- Developer(s): Steamroll
- Publisher(s): Atari
- Platform(s): PlayStation Portable
- Release: Cancelled
- Genre(s): Fighting
- Mode(s): Single-player, multiplayer

= Age of Elements =

Age of Elements was a fighting video game developed by the newly created studio Steamroll and intended to be published by Atari for Sony's PlayStation Portable. It was cancelled in 2007.

==Gameplay==
IGN described the game's premise as a fighting game that was a mix between Tekken and Powerstone. The game was to feature one on one battles with a shifting camera-view; when the two combatants were a large distance from one another, the camera would go into a third person, behind the back view, where the player could aim to shoot at the character, while when characters were in close proximity, the view shifted to a side by side view of both character commonly found in fighting video games. The game was planned to have multiple modes: a training mode for learning the game, a versus mode for basic fights, and a "story mode" to play through as well. Local multiplayer was planned, though online multiplayer was not.

==Development==
The game was first announced in June 2006. It was debuted by publisher Atari at E3 2006, who described its production at the time as about 40% complete.
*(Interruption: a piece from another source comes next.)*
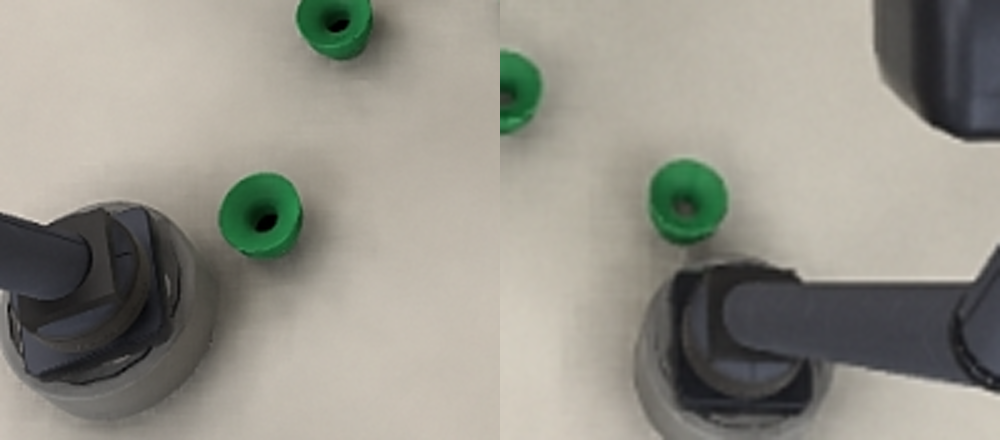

The game was announced to be developed by a newly created development team named "Steamroll". The game was made playable at the event. The game was planned to have a "Winter 2006" release, (late 2006 to early 2007) on the PlayStation Portable handheld video game console, but the release was later cancelled in 2007.

==Reception==
It was nominated for "Best Fighting Game" for IGN's "PSP Best of E3 2006", but lost to Tekken: Dark Resurrection. IGN described the game's premise as "promising and unique", but conceded that it was too early to make a call with the game less than half complete at the time of their preview. The game engine was specifically singled out as impressive, with IGN stating "Steamroll is already well ahead of the game with its graphics engine. The game was something of a stunner on PSP, running at an impressive framerate and full of special effects and special animations. Detail was good enough that we initially mistook the game for a straight-on 2D-done-with-polygons fighter..., Environments were expansive, filled with details such as running waterfalls and towering waterfalls in a fantasy outdoor environment as well as lit signs and identifiable store fronts in a battle set in a rustic town...with the size of its arenas, the abundant detail on character faces and outfits, and the special effects afforded by the smooth graphics engine, its looks are in line with a number of console 3D grapplers, here exclusively on PSP.